July 4th, 2022 | 7 min read
Data Mesh: The Next Frontier in Master Data Management?
Data is difficult to manage, especially master data. Master Data Management is essentially the process of controlling the way you define, store, organize and track information related to customers, products and partners across your organization. Traditional data modeling requires that all business entities are defined in advance and cannot change throughout the life of the enterprise system; this limits flexibility and prevents you from easily integrating new systems with existing ones. What if you could handle master data management in a more flexible and agile way? Could it make managing master data much easier?
Data Mesh is a relatively new approach to mastering data, and if its advocates are to believed, could represent the future of master data management.
What is Data Mesh?
Data Mesh is a platform architecture that takes a decentralized approach to managing data. Fundamentally, it’s about treating as something that is separate from any single platform or application. Under the Data Mesh philosophy, data is treated as a democratized product, owned by the entire organisation and managed by domain-specific teams. Each team is responsible for the quality, governance and sovereignty of its own domain, and this data is then provided for use by the rest of the business.
What problems is Data Mesh trying to solve?
The theory behind Data Mesh is a noble one. In essence, it is seeking to solve the fundamental and pervasive issues that have dogged traditional Master Data Management systems for years. In order to realise any value from these initiatives, organisations have been forced to wrestle their data into rigid structures and compositions before they can even get started. Cleaning, preparing and integrating data is hard, time-consuming and expensive, which is why so many Master Data Management projects fail before they've even begun. It's not uncommon in a traditional MDM project for it to take six months to get just one domain operational. Six months! Considering the speed at which customers, markets and competitors change, this timeline simply isn't acceptable. By rejecting the heavily centralized and monolithic models of the past, Data Mesh is trying to do a good thing. The question is whether Data Mesh is a practical alternative.
The challenges of Data Mesh
Despite the buzz around Data Mesh, there are some fundamental questions that need to be answered before you can decide if it's right for you. Firstly, you'll need to consider whether your organisation is operating at a scale at which Data Mesh makes sense. Complete decentralization of data brings its own challenges and risks, as it depends on each of those domain-based teams having the necessary skills and experience to manage the data they are responsible for. Without some level of centralised management, data silos, duplication and governance issues will inevitably arise.
Data Mesh is also a more expensive option. If we accept that every domain-based team will need people with some level of data management experience, and that there needs to be another team to oversee them, suddenly this looks very expensive. For all but the largest of organisations, Data Mesh is most likely cost-prohibitive.
It's not just about cost, it's also about value and building a compelling business case. In theory, federated ownership should lead to quicker learning cycles and accelerated ROI. In practice, if each domain-based team needs to invest in some level of data analytics and engineering expertise before they've even procured any technology, it's going to be very hard for some departments - let’s say the HR team which is responsible for Employee Data - to justify and build a compelling business case.

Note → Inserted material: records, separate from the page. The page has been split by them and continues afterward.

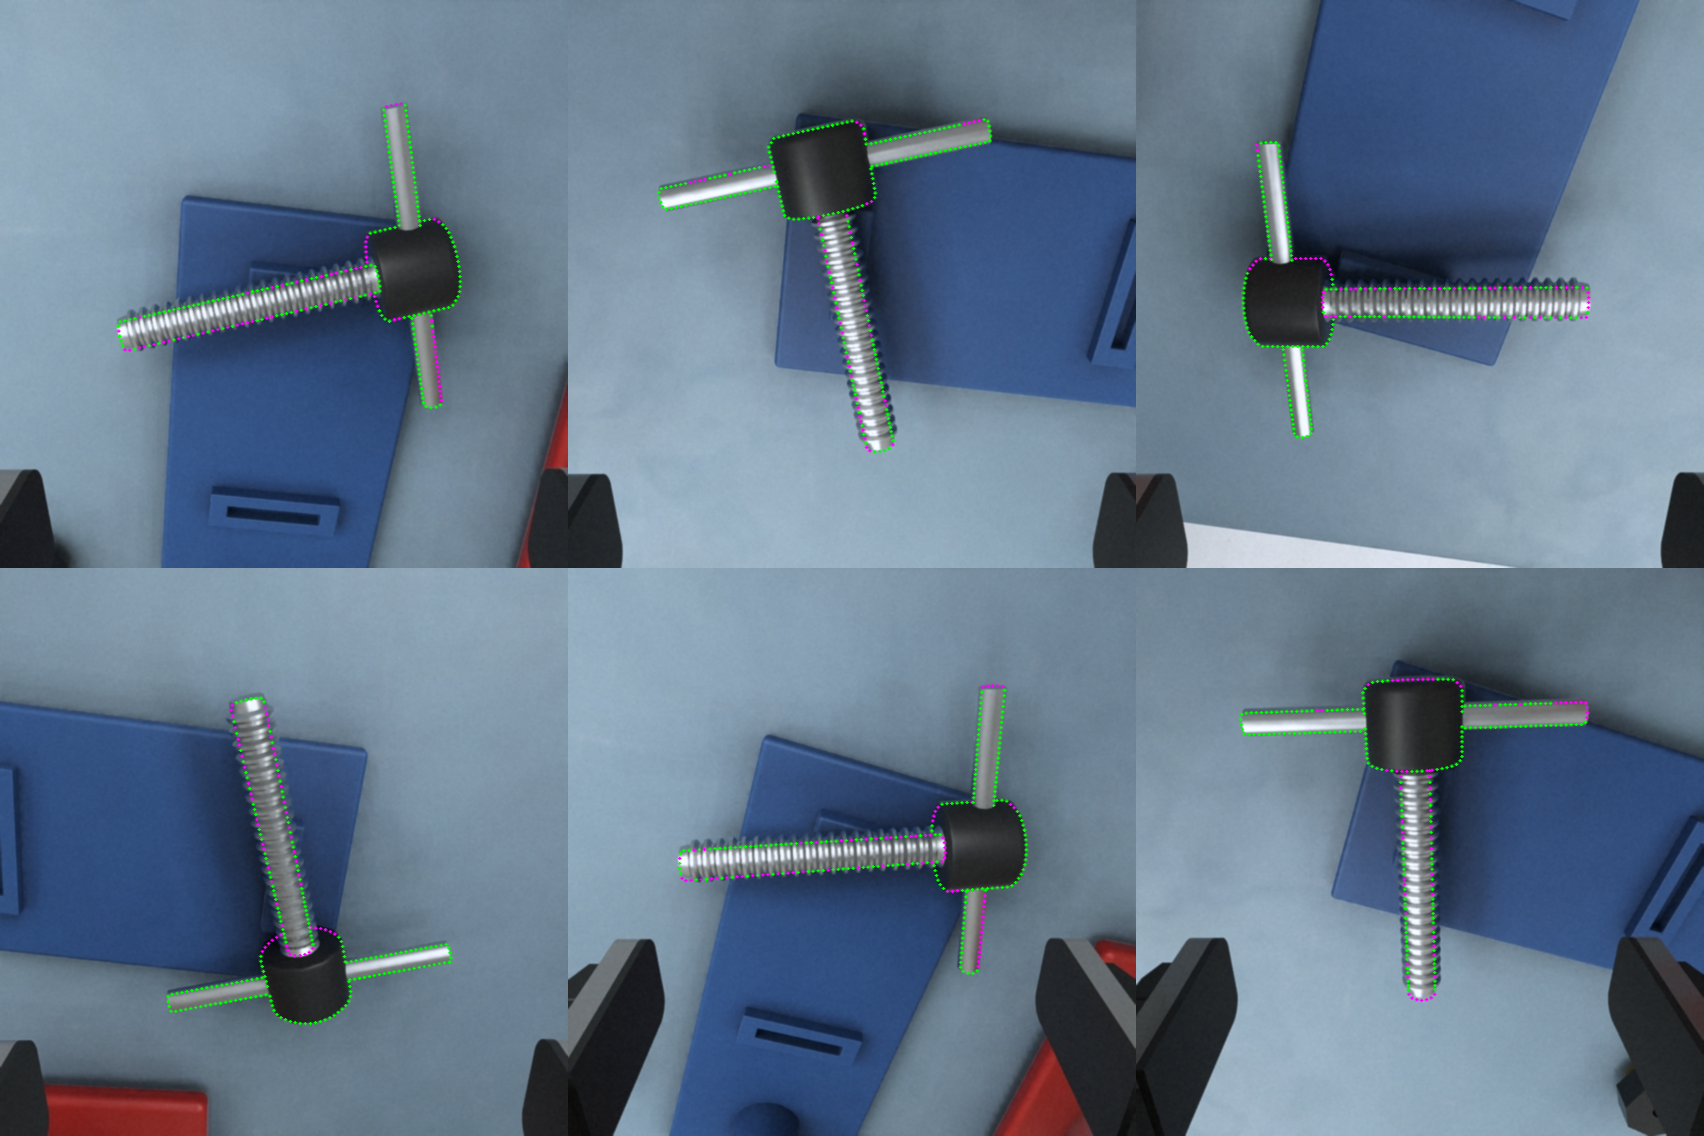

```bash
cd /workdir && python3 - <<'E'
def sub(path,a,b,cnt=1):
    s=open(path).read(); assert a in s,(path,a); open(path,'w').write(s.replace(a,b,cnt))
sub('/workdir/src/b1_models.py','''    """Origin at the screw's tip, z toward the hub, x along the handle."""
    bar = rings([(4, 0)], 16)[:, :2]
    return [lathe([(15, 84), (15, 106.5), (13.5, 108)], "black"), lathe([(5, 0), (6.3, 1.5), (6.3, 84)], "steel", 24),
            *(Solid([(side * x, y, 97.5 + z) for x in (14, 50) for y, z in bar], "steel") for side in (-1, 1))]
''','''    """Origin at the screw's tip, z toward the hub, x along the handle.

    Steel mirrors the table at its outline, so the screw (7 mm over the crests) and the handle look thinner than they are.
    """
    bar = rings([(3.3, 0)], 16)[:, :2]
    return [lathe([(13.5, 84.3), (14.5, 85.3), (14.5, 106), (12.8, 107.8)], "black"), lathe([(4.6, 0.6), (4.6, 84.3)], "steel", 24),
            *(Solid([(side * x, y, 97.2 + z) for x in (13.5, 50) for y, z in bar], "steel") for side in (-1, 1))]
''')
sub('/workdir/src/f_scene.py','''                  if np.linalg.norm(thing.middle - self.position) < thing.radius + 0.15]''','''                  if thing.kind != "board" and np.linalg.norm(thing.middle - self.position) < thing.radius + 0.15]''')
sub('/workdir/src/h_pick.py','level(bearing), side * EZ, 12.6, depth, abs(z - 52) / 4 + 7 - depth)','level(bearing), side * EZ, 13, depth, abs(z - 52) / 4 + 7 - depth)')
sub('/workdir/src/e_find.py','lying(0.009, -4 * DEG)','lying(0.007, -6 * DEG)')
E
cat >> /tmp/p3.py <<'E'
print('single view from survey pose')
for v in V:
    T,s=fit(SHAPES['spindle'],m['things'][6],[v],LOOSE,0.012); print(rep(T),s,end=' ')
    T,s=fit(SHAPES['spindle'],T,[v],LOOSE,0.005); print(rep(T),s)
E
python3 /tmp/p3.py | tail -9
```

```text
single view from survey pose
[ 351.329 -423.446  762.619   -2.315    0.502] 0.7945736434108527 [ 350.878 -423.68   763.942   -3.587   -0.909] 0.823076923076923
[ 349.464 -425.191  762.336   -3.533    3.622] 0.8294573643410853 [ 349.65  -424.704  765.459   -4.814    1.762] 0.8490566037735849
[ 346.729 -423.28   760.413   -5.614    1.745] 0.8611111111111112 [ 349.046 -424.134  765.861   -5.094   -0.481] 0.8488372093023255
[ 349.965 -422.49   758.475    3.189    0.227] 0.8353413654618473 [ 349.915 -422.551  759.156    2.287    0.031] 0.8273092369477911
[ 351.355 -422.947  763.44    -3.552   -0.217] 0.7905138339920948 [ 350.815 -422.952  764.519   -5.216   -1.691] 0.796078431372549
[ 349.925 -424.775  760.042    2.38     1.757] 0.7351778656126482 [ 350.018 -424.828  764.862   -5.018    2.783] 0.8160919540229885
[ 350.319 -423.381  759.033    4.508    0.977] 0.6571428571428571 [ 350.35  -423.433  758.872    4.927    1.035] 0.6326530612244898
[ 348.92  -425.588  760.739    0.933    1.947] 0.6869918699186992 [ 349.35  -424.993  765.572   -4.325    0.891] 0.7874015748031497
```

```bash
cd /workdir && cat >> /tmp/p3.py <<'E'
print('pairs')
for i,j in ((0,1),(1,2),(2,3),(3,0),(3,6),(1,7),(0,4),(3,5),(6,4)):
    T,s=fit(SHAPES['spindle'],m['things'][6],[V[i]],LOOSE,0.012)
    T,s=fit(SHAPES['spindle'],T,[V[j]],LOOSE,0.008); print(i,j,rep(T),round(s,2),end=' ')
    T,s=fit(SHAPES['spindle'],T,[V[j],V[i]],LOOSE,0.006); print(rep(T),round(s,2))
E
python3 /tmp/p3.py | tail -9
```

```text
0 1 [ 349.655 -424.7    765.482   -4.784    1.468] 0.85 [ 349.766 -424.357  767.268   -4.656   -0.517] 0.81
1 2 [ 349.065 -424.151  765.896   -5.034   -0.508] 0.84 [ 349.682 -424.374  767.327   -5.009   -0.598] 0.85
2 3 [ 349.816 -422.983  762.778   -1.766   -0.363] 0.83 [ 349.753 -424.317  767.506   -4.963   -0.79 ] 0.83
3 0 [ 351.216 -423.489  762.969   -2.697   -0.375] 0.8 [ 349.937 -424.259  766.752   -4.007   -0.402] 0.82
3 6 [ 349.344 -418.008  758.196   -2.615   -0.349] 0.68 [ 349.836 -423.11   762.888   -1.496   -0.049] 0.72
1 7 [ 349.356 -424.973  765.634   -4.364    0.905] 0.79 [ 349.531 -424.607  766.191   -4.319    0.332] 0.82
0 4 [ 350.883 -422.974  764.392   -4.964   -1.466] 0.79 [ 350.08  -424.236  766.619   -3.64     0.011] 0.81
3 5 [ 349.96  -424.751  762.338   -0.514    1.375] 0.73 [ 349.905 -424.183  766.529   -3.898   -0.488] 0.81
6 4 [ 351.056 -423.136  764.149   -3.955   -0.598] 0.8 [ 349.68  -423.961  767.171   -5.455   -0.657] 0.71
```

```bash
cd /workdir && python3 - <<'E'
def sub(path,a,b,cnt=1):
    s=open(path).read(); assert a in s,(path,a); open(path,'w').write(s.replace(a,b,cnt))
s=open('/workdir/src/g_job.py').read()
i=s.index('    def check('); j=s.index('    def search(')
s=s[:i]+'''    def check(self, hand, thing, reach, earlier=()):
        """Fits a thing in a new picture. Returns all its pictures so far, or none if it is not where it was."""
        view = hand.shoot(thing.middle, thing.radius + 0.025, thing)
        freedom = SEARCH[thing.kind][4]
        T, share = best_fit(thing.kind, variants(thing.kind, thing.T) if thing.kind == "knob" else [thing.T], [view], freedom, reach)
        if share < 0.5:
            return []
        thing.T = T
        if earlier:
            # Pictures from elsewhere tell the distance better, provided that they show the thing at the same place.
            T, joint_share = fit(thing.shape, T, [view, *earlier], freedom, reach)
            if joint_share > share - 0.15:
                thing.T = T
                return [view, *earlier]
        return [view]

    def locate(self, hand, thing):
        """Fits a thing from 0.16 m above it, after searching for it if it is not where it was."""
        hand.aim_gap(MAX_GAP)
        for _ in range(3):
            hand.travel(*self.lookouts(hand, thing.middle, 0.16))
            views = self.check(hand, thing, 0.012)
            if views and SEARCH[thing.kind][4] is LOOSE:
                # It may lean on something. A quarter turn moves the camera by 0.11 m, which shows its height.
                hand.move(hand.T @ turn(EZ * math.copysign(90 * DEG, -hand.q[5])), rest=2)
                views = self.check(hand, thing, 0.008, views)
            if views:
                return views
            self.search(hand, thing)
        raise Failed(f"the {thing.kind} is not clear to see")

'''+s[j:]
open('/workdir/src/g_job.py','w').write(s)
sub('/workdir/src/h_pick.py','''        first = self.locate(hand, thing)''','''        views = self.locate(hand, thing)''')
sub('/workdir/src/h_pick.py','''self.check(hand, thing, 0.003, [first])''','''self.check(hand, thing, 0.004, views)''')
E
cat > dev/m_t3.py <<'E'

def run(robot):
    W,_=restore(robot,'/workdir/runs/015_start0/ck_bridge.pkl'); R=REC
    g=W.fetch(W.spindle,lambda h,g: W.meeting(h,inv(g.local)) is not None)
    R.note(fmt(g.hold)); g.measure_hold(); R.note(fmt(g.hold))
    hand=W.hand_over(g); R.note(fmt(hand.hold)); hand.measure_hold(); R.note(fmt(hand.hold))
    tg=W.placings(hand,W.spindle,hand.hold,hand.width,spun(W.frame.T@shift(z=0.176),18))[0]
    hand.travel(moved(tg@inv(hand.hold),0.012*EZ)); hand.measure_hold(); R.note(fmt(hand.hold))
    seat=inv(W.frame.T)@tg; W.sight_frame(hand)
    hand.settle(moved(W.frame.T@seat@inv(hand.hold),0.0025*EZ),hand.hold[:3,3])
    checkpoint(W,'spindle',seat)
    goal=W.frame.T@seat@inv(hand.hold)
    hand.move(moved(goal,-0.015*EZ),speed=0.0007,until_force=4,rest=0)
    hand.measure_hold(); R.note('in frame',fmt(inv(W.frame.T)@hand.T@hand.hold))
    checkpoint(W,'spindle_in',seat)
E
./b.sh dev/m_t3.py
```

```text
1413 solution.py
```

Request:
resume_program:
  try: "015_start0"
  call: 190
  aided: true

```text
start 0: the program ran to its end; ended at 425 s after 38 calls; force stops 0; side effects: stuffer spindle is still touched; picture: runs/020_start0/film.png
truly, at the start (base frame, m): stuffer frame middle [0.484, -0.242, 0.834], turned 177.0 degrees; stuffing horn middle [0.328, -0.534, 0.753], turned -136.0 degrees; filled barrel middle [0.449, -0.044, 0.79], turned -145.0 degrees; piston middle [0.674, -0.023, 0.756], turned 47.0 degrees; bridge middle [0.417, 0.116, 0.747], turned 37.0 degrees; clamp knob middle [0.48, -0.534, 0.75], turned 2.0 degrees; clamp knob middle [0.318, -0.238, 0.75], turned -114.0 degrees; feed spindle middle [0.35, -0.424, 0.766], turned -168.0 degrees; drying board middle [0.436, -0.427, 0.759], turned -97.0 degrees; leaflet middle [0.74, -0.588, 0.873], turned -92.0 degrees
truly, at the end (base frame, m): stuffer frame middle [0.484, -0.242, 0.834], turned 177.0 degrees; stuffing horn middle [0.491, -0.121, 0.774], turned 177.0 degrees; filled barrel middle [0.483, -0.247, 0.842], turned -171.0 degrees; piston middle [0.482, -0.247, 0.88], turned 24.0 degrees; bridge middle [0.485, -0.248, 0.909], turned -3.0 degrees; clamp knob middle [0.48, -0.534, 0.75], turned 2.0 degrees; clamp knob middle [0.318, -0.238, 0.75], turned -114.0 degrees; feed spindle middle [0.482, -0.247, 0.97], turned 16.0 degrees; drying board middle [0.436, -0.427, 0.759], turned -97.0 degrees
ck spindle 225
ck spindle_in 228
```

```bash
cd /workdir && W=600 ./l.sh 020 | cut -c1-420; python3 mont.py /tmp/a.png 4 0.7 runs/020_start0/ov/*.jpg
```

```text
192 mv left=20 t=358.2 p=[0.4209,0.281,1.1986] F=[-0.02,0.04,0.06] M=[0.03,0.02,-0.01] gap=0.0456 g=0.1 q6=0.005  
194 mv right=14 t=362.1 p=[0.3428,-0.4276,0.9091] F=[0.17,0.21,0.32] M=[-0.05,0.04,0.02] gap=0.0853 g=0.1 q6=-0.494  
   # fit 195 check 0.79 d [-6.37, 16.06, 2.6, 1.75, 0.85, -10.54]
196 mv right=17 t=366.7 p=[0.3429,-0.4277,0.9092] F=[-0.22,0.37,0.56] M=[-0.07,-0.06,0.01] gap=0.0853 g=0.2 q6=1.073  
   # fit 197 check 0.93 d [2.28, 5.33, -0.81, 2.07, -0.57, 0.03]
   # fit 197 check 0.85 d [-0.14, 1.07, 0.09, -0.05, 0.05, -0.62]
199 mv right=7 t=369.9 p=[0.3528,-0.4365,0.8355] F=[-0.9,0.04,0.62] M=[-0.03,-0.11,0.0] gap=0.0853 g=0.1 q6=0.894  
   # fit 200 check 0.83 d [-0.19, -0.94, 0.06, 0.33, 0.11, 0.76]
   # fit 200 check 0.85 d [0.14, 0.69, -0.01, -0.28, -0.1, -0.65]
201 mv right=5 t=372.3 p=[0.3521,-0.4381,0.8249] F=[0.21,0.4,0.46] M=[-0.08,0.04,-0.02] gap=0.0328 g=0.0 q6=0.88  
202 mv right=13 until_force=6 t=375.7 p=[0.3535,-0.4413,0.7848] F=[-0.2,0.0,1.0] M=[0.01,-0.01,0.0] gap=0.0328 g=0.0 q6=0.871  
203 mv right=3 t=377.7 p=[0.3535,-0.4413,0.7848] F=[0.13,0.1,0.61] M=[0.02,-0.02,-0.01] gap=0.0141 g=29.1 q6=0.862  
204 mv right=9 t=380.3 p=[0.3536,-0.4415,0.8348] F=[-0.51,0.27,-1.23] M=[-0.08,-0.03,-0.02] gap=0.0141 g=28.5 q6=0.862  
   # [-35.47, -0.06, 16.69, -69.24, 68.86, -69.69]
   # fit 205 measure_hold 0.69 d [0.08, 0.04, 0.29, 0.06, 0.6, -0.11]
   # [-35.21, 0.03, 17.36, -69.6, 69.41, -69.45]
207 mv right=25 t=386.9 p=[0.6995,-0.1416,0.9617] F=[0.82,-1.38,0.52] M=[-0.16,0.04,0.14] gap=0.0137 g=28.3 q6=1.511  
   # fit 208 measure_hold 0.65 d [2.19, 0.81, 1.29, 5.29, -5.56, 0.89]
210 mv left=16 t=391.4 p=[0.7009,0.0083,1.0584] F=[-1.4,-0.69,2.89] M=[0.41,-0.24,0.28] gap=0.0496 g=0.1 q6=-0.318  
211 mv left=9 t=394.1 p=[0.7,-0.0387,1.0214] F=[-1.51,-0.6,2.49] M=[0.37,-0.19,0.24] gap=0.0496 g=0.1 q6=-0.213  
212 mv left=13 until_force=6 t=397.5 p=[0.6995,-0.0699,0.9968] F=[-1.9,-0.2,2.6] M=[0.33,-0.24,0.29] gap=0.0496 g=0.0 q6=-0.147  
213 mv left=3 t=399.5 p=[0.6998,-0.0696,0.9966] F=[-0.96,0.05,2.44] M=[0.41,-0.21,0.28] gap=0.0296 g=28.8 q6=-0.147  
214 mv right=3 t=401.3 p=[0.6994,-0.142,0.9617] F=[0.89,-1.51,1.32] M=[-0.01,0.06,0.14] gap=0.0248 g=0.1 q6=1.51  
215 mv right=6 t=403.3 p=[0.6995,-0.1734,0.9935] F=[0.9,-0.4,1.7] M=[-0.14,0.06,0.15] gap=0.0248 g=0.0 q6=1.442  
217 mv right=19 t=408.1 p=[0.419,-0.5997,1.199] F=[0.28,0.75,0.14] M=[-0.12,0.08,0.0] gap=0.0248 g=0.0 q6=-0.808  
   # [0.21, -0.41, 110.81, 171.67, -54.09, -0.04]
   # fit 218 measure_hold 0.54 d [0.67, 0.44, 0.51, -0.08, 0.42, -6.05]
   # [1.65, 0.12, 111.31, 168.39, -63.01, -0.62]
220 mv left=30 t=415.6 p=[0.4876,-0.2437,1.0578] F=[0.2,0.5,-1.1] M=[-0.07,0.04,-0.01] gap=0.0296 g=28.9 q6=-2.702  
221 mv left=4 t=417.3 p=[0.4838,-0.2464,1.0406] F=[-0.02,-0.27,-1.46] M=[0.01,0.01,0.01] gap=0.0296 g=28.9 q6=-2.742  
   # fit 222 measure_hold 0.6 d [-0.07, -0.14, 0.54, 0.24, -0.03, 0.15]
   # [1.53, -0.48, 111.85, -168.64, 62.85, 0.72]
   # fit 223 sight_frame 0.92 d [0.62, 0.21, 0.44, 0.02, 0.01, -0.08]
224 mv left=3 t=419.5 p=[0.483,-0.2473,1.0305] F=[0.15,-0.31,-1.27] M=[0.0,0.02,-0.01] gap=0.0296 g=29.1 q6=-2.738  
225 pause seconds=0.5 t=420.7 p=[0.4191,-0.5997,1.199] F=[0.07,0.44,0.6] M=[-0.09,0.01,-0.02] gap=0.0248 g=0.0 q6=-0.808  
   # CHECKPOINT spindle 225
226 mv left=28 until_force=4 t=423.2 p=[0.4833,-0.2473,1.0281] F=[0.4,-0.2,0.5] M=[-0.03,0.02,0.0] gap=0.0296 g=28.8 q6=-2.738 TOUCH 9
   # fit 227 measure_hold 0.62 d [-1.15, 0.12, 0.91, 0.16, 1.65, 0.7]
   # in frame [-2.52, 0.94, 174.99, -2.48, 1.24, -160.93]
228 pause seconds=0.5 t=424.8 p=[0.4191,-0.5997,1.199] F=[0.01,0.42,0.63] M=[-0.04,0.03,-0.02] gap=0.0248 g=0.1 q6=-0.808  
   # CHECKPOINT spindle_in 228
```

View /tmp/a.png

Which brings us to another point. You cannot buy a Data Mesh. There is no off-the-shelf product that will enable a federated approach to data ownership. It is about so much more than technology and tools. It is a topology, a guiding principle, and in order to realise its value it requires a mindset change and cultural shift that many organisations simply are not ready for.
A means to an end
We've established that Data Mesh is not right for everyone. But that doesn't mean what it seeks to achieve is wrong. Quite the opposite, in fact. There is only way to allow organisations to use their data in ways that will actually help them to adapt to market shifts and serve their customers and stakeholders better. And that is to rip up the current master data management "rulebook" and start again.
It is possible to share data ownership between the IT team and business users without requiring the latter to be data engineers or scientists. It is possible to automate manual tasks like data cleaning, enrichment and integration and save hours of time and significant sums of money. Most importantly, it is possible for sets of data to be treated as products which are universally useful across the business. Truly democratized data can only come from a platform that benefits the many, not only the few - as is the case with Data Mesh. The future therefore lies in a modern approach to Master Data Management that has the same ambition as Data Mesh, but which makes the means of achieving it accessible to all.